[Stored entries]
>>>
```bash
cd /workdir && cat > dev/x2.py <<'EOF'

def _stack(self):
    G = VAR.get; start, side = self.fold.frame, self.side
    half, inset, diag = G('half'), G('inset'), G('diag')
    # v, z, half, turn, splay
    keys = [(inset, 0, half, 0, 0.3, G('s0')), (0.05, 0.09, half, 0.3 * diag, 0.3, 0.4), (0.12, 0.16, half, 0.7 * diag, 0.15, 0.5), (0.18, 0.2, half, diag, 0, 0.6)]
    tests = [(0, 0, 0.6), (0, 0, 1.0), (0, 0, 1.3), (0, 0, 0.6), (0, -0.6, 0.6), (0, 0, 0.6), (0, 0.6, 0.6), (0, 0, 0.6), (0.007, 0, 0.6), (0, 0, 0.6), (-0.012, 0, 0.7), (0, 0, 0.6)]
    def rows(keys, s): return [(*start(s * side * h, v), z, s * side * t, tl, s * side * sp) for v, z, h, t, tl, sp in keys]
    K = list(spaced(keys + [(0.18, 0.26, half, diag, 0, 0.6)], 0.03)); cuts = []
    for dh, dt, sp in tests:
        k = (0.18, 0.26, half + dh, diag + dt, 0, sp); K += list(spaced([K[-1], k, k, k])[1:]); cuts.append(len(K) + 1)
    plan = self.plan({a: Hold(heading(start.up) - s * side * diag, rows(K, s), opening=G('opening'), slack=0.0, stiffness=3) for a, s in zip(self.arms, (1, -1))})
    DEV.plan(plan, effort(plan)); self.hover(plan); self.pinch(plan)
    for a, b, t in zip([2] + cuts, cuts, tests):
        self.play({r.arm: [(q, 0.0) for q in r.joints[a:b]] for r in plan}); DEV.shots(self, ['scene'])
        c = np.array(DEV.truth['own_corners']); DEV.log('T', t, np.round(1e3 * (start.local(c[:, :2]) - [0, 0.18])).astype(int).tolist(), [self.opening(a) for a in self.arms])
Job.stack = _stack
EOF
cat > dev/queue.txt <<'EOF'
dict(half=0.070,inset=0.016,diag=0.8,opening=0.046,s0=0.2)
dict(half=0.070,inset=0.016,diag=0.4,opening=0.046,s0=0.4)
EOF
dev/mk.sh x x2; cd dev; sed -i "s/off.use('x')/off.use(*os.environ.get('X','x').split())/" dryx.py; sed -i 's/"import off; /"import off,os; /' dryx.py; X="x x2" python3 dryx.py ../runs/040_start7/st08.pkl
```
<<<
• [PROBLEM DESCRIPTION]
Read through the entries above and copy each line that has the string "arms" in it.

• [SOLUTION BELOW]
    plan = self.plan({a: Hold(heading(start.up) - s * side * diag, rows(K, s), opening=G('opening'), slack=0.0, stiffness=3) for a, s in zip(self.arms, (1, -1))})
        c = np.array(DEV.truth['own_corners']); DEV.log('T', t, np.round(1e3 * (start.local(c[:, :2]) - [0, 0.18])).astype(int).tolist(), [self.opening(a) for a in self.arms])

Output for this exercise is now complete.